Martha Suplicy, intendenta
de San Pablo, Brasil.

Por Dalmiro Bustos *

Corría el año 1944. Era el fin de la Segunda Guerra Mundial. Toda mi familia se encontraba reunida frente a la enorme radio que transmitía las notas del Himno Nacional. Mi padre presidía la reunión silenciosa con un aire de profundo respeto y grave concentración. A mis diez años esta escena emanaba respeto a la autoridad, valores inalienables y claras prioridades. Todos estábamos de pie en señal de respeto. Me agaché para rascarme un pie. La mirada de mi padre bastó para informarme que debía esperar. La prioridad era reverenciar a la Patria y los valores proclamados por las estrofas del Himno. Si los brazos de mi madre representaban la seguridad del afecto, los de mi padre significaban el respeto a las normas y la responsabilidad de defender los valores proclamados.

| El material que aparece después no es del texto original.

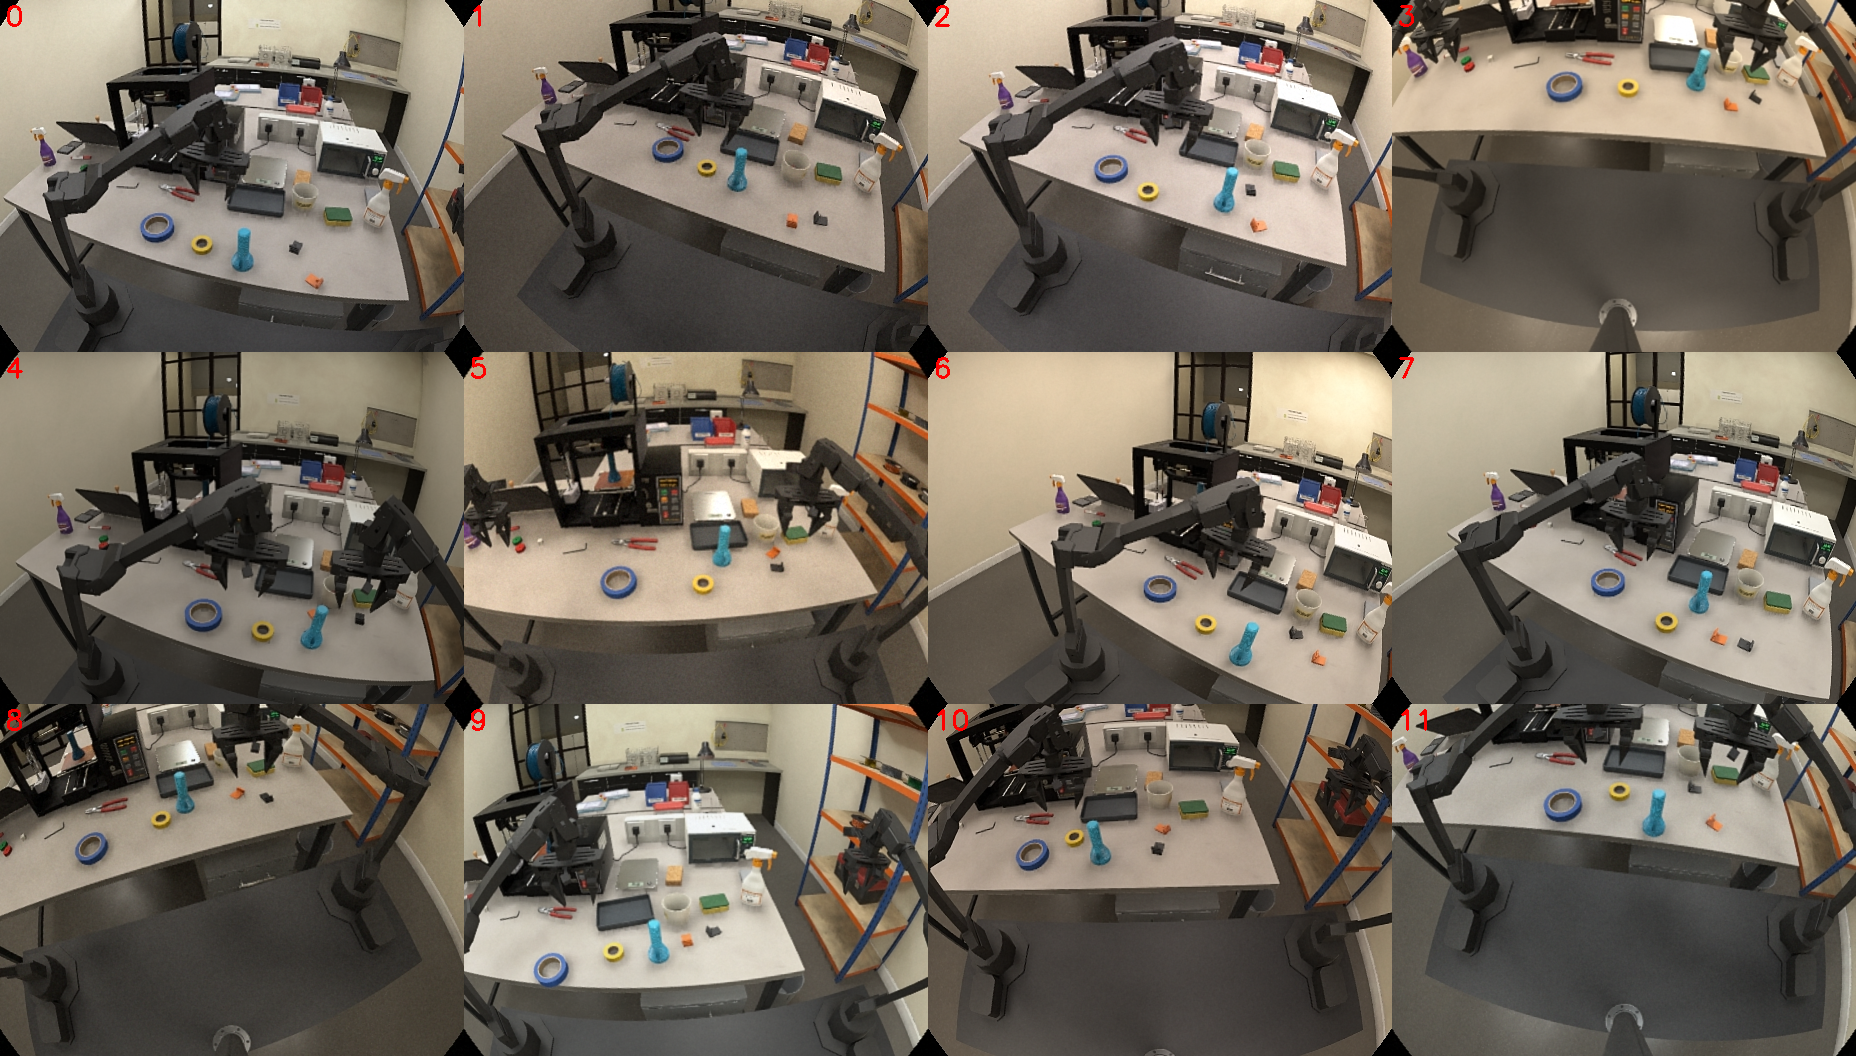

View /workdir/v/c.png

Esta escena simple y sin estridencias fue para mí una brújula que mantuvo el norte de mi viaje por la vida, aun en momentos en los que todo parecía zozobrar. Enmarcando la cara de mi padre aparecían las de Sarmiento, San Martín, Belgrano, figuras señeras ante cuyo nombre aparecía el ímpetu de ponerse de pie. Representaban lo deseable para un pueblo en crecimiento.
Pasaron los años, muchos, y la teoría psicodramática me ofreció los instrumentos para comprender la escena desde otro ángulo. Me enseñó que para crecer positivamente, un ser humano necesita de los brazos incondicionales de una madre que le abra el camino hacia la ternura que asegura el acceso al mundo mágico y peligroso de las relaciones amorosas. Y también es necesario un padre que nos permite afirmarnos y nos instrumenta para alcanzar las metas deseadas. La identificación con las normas deviene del hecho de habernos sentido protegidos por ellas. Siendo así las promovemos y las defenderemos.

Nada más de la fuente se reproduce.